I'm waiting to hear back about my second year review (turned in my personal statement and writing sample last Monday) and whether I'll be allowed to continue in my doctoral program, which is no small amount of stress. On top of that, I've learned that the Swarthmore administration lied to my face (and to my email, which is great for me but pretty damning for them) about the consequences of my filing a
sexual assault case against my ex-boyfriend. They never had any intention of actually following through with the agreements I made with them, and needless to say, I am none too happy about it. ("My belly is a pit of rage" would more accurate, but I'm trying not to succumb to excessive emotion that isn't productive.) Other students are in the process of filing
Clery Act and
Title IX violations against the college, and I have contributed my story to the pile. I don't know if anything will come of it, and it's obviously far too late for me, but I hope that future students will not have to go through the pain (both in terms of assault, and in terms of dealings with the administration) that I have.

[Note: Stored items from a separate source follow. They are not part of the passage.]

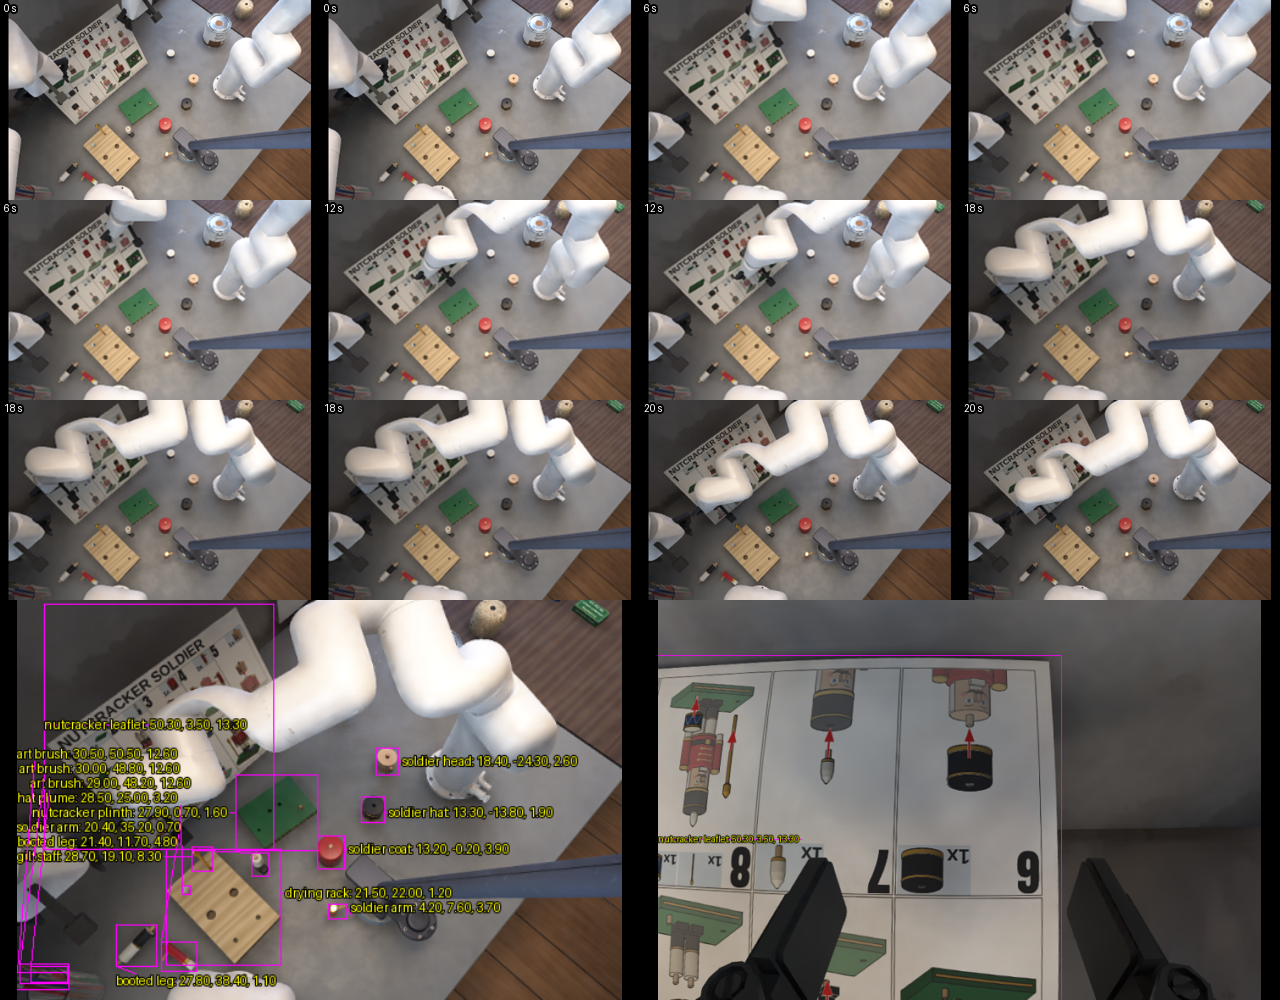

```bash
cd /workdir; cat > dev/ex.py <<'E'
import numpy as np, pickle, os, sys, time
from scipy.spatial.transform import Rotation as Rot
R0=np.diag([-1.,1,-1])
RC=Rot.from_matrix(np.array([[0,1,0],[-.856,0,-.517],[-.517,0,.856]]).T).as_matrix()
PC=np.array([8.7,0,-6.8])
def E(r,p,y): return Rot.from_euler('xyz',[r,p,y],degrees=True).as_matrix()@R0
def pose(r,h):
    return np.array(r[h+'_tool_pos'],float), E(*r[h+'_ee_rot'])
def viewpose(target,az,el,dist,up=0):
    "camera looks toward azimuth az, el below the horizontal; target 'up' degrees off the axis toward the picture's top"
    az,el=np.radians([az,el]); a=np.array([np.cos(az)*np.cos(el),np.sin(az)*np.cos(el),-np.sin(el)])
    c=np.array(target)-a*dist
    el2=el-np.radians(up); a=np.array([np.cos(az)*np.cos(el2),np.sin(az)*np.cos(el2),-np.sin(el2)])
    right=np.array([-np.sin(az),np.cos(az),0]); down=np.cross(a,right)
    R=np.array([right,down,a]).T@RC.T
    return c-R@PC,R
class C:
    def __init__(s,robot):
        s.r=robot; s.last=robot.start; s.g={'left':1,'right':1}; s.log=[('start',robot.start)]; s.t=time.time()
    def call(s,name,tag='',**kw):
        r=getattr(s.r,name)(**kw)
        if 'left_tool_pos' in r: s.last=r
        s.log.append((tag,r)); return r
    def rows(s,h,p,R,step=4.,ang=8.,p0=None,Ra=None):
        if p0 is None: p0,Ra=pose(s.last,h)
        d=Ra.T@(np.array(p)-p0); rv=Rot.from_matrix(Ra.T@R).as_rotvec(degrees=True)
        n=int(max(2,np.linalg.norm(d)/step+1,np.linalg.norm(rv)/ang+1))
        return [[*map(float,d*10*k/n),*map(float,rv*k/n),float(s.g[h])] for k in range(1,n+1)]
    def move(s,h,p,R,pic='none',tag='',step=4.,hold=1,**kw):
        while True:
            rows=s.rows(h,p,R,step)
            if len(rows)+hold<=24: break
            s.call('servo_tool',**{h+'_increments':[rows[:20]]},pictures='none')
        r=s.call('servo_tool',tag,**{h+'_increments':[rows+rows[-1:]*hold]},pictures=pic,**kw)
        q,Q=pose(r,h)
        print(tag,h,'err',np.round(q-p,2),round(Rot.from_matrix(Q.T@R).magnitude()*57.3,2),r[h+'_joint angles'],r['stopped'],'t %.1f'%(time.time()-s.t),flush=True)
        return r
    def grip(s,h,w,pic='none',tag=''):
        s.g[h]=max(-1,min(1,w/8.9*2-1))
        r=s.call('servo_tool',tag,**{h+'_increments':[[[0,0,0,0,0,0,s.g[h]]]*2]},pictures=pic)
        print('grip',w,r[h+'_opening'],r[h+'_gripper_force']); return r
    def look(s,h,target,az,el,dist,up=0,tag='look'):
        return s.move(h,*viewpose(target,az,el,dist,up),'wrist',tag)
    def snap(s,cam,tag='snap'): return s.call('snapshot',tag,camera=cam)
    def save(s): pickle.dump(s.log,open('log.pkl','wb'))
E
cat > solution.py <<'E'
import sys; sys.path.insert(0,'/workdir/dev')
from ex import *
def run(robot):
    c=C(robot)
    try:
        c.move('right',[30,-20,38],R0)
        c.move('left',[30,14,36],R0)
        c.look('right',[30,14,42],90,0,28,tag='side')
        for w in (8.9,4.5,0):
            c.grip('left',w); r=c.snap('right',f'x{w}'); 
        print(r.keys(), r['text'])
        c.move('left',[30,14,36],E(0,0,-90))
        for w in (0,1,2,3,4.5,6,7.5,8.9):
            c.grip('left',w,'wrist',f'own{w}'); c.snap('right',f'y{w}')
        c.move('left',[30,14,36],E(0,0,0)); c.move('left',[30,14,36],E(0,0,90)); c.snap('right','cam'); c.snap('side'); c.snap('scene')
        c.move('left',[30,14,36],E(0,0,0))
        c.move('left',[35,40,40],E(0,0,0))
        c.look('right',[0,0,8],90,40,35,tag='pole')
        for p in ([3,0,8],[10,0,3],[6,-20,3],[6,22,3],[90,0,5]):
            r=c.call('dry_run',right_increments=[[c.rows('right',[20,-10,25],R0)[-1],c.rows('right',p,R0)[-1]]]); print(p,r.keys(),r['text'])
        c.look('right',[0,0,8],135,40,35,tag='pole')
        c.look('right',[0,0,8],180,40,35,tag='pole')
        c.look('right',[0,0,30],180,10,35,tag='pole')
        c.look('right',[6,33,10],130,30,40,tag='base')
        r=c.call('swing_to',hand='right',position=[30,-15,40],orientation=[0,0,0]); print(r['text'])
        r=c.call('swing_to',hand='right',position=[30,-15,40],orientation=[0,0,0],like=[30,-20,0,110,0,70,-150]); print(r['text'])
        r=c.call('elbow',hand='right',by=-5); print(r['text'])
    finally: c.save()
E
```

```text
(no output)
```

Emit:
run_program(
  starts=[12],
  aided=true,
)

The thing that brought me to tears, though? Was dropping my camera when I was about to take some swatch pictures earlier today. It broke. I don't know if it can be fixed. It's an opportunity to spring for an even nicer camera, but it was definitely not what I needed today (not least because it's not even a year old!). So you'll have to wait awhile longer for the ~20 Meow Cosmetics blush and Cat Glow powder swatches I have planned (and also EOTD, FOTD, more 30 Days, and pretty much anything of interest). I'm sorry.
I'm going to go drink some tea (ordered some more Adagio samples for spring, and so far, they're delightful!), study some Turkish (color coded flashcards = teh best thing evar), and try to learn R (programming scares me). And breathe. And maybe paint my nails, even though I don't have the time for it, because fuck it: I deserve sparkles.
How are you doing?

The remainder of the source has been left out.